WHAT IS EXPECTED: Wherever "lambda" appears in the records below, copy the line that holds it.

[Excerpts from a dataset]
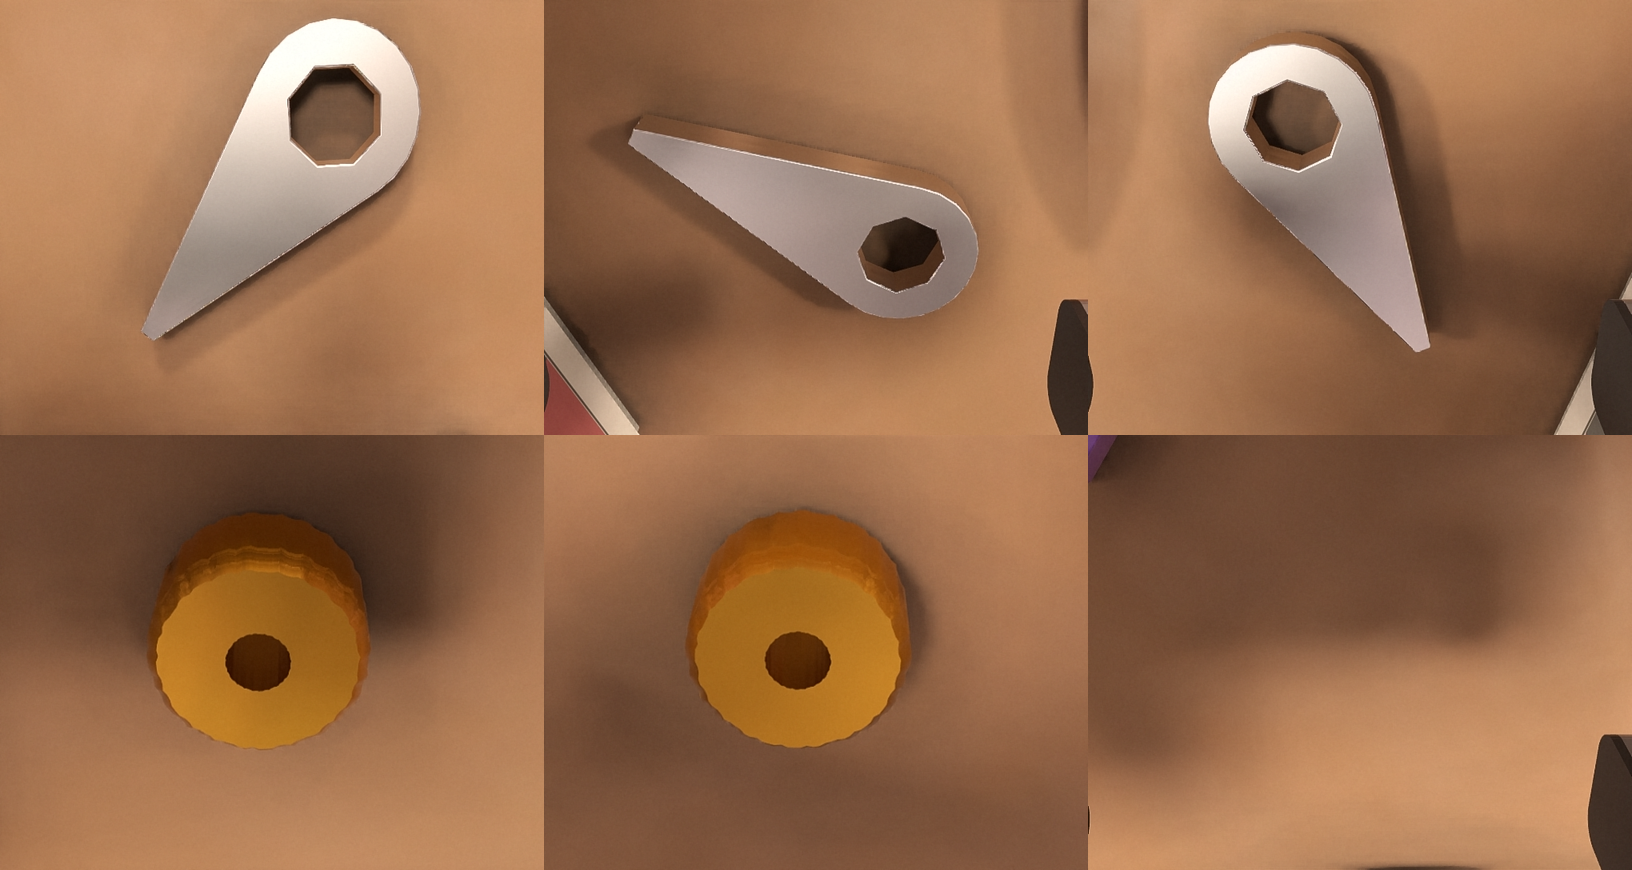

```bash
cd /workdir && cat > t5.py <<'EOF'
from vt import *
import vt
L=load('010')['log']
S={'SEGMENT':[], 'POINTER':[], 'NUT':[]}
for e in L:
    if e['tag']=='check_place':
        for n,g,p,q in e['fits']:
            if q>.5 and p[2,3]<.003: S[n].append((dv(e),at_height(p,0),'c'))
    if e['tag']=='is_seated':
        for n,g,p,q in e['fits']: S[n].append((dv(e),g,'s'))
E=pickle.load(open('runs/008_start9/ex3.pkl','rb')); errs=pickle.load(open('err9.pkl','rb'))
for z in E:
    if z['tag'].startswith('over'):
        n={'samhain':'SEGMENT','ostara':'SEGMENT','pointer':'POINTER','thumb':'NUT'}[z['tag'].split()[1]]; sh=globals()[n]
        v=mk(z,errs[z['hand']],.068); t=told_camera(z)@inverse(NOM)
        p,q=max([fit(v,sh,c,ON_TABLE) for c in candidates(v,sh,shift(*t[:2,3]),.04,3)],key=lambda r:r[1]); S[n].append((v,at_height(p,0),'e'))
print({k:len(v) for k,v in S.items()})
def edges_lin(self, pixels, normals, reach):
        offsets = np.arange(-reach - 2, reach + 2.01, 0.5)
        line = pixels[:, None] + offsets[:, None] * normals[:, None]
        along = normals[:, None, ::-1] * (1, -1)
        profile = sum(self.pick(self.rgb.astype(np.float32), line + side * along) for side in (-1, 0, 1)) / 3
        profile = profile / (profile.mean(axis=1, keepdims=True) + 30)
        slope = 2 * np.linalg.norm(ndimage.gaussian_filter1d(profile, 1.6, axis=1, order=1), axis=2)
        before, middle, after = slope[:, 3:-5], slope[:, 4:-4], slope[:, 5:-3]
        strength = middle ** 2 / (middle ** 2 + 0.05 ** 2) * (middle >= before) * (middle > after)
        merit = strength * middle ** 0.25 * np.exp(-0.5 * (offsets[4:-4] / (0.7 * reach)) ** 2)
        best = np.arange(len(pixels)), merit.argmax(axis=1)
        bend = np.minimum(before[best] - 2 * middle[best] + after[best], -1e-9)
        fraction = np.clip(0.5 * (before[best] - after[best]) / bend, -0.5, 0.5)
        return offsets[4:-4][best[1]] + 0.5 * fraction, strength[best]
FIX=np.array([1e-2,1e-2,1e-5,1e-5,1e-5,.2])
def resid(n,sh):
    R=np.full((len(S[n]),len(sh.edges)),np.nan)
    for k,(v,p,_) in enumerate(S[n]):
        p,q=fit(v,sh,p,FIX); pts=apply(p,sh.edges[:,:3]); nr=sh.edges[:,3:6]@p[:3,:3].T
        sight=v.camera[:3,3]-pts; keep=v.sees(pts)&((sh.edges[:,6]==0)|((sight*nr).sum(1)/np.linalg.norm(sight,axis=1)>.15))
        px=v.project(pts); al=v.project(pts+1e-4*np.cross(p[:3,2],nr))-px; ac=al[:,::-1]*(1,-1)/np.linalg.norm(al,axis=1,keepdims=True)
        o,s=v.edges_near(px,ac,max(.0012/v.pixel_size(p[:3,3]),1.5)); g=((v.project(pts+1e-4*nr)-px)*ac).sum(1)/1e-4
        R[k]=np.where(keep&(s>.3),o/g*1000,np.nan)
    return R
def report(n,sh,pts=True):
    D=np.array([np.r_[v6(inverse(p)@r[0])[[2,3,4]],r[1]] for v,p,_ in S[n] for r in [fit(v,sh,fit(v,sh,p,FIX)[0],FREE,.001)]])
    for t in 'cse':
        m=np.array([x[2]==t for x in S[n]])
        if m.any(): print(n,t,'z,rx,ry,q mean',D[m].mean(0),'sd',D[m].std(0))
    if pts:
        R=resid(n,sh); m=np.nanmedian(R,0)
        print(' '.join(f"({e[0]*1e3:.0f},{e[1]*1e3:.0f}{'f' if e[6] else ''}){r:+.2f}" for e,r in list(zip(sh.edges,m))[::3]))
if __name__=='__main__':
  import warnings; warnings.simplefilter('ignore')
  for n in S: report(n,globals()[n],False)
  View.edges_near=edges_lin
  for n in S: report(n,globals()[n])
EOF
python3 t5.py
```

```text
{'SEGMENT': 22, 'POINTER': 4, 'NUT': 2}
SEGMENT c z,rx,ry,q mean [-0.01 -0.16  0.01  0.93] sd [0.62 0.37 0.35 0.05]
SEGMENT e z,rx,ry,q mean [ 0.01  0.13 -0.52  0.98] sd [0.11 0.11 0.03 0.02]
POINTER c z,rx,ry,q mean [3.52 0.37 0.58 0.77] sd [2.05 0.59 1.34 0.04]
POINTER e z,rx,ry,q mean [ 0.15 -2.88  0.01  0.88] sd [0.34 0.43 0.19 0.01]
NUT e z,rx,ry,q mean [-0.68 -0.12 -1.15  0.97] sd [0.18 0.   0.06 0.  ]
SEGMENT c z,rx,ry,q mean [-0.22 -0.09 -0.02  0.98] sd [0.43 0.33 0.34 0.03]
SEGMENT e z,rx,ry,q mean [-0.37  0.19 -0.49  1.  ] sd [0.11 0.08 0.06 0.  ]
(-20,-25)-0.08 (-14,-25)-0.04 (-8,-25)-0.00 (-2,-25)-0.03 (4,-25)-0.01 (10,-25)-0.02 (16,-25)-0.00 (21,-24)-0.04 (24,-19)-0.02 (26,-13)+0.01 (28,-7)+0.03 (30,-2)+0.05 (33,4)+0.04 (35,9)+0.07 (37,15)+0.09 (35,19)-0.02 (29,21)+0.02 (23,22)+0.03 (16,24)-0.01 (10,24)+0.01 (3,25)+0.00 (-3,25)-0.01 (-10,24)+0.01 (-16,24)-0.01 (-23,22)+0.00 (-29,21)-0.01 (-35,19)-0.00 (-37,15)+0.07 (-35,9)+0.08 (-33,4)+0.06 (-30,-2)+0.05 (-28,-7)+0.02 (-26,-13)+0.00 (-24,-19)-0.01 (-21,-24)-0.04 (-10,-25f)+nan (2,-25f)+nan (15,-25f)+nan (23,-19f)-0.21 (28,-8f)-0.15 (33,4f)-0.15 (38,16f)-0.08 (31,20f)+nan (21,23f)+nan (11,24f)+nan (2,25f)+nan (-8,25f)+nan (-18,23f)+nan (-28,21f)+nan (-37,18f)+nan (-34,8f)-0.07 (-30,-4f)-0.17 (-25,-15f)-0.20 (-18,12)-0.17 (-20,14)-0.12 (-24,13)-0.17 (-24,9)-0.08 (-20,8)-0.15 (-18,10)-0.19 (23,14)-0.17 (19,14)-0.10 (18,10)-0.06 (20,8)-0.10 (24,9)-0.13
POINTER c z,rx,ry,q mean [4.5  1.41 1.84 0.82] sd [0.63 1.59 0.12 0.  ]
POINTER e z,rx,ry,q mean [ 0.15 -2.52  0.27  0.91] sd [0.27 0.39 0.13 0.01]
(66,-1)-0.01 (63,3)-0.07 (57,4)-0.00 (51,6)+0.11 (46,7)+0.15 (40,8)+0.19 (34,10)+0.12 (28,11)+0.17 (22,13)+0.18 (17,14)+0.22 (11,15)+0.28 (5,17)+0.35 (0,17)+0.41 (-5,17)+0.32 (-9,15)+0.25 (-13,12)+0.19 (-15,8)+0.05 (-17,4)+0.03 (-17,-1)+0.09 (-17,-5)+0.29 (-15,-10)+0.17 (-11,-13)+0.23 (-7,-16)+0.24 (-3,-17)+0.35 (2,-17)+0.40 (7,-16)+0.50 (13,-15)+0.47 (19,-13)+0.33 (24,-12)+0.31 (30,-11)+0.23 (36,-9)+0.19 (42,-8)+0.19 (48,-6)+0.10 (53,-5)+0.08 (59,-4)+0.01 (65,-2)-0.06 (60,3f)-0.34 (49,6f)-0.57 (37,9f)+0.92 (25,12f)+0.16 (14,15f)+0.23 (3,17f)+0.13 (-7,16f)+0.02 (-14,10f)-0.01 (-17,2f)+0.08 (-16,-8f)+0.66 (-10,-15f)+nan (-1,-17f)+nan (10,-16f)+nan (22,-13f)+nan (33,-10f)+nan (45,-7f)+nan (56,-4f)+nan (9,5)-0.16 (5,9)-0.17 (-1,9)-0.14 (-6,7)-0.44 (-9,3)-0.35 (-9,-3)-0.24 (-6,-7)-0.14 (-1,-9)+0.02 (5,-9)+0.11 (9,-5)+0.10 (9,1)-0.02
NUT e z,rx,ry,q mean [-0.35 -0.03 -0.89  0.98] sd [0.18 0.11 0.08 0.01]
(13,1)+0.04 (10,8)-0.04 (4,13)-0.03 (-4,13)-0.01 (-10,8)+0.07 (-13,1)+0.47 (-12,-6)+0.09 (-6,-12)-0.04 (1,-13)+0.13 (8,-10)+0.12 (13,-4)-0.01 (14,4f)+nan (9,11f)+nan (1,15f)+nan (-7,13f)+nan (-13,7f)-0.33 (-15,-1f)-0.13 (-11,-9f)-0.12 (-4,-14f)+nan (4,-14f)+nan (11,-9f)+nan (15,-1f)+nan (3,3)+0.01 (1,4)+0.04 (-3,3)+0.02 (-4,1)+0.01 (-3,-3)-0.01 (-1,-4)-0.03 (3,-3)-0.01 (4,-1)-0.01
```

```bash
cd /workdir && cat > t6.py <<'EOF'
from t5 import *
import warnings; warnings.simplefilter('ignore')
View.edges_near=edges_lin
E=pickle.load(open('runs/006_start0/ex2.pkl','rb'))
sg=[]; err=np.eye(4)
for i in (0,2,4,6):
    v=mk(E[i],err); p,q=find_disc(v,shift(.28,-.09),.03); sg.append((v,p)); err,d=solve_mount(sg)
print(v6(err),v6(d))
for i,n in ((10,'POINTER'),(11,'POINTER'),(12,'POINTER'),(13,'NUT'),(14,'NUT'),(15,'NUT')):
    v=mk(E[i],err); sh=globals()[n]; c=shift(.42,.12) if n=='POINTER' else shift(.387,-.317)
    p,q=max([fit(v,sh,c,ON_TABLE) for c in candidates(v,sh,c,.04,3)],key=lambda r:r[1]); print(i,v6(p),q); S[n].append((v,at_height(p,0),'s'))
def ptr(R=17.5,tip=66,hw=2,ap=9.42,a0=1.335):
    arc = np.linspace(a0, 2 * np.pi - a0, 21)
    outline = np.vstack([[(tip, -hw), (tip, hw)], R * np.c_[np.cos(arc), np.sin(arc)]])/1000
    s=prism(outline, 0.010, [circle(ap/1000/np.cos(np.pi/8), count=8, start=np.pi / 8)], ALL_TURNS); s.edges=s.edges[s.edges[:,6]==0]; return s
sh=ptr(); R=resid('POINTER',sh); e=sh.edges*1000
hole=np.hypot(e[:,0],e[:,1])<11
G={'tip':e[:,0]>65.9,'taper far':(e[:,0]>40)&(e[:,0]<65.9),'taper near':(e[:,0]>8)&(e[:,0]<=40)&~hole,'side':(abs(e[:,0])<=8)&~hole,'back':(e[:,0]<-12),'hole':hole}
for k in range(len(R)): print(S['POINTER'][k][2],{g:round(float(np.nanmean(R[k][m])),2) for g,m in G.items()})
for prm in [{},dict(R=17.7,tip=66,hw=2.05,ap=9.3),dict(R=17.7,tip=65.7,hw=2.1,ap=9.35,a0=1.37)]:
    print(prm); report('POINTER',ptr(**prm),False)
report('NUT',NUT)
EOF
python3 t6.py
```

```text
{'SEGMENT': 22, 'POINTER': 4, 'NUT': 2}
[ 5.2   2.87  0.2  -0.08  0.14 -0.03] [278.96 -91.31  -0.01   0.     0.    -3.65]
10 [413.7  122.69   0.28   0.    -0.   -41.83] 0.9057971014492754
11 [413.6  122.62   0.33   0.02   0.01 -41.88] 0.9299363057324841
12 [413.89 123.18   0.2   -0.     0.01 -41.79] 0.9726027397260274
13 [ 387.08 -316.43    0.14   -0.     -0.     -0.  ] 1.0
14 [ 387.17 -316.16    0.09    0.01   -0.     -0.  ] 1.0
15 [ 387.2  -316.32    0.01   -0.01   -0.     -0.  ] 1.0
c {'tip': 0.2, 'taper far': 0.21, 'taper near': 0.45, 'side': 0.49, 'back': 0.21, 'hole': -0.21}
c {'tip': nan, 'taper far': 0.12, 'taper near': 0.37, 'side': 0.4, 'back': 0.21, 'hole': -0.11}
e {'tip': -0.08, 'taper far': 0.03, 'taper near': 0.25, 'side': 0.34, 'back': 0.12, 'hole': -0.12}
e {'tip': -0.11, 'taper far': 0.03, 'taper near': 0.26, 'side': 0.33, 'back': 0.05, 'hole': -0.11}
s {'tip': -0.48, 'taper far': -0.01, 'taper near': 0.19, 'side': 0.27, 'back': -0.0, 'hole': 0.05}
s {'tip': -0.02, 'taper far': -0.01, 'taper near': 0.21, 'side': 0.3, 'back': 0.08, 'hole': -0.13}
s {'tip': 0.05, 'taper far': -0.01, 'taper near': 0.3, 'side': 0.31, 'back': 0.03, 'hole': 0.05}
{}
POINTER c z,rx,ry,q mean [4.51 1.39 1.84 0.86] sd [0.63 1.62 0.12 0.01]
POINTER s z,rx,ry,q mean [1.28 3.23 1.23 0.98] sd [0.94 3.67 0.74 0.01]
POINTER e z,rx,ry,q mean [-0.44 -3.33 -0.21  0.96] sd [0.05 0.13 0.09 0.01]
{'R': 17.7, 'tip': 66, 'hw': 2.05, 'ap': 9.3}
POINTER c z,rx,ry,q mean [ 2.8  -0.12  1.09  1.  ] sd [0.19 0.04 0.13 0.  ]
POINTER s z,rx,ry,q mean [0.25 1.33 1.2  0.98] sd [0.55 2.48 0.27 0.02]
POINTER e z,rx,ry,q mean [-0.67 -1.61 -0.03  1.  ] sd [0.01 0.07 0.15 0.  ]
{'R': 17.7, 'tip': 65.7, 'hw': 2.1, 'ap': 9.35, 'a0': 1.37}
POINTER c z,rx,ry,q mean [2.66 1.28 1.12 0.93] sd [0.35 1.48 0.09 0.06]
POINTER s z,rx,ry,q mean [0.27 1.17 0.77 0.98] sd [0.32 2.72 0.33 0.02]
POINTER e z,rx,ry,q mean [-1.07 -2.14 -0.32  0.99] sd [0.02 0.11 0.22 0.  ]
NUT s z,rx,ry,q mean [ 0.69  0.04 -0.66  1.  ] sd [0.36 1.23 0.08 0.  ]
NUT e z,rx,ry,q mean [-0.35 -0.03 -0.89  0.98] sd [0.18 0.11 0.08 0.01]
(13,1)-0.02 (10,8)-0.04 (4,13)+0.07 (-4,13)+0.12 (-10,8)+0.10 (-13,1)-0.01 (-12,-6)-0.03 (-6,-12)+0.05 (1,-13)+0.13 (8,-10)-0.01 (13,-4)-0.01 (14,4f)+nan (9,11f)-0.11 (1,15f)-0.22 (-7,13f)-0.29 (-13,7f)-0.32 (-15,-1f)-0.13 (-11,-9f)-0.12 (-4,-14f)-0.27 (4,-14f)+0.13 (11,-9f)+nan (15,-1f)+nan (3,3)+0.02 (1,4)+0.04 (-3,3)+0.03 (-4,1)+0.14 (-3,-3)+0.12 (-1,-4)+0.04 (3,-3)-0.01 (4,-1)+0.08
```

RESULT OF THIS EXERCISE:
        p,q=max([fit(v,sh,c,ON_TABLE) for c in candidates(v,sh,shift(*t[:2,3]),.04,3)],key=lambda r:r[1]); S[n].append((v,at_height(p,0),'e'))
    p,q=max([fit(v,sh,c,ON_TABLE) for c in candidates(v,sh,c,.04,3)],key=lambda r:r[1]); print(i,v6(p),q); S[n].append((v,at_height(p,0),'s'))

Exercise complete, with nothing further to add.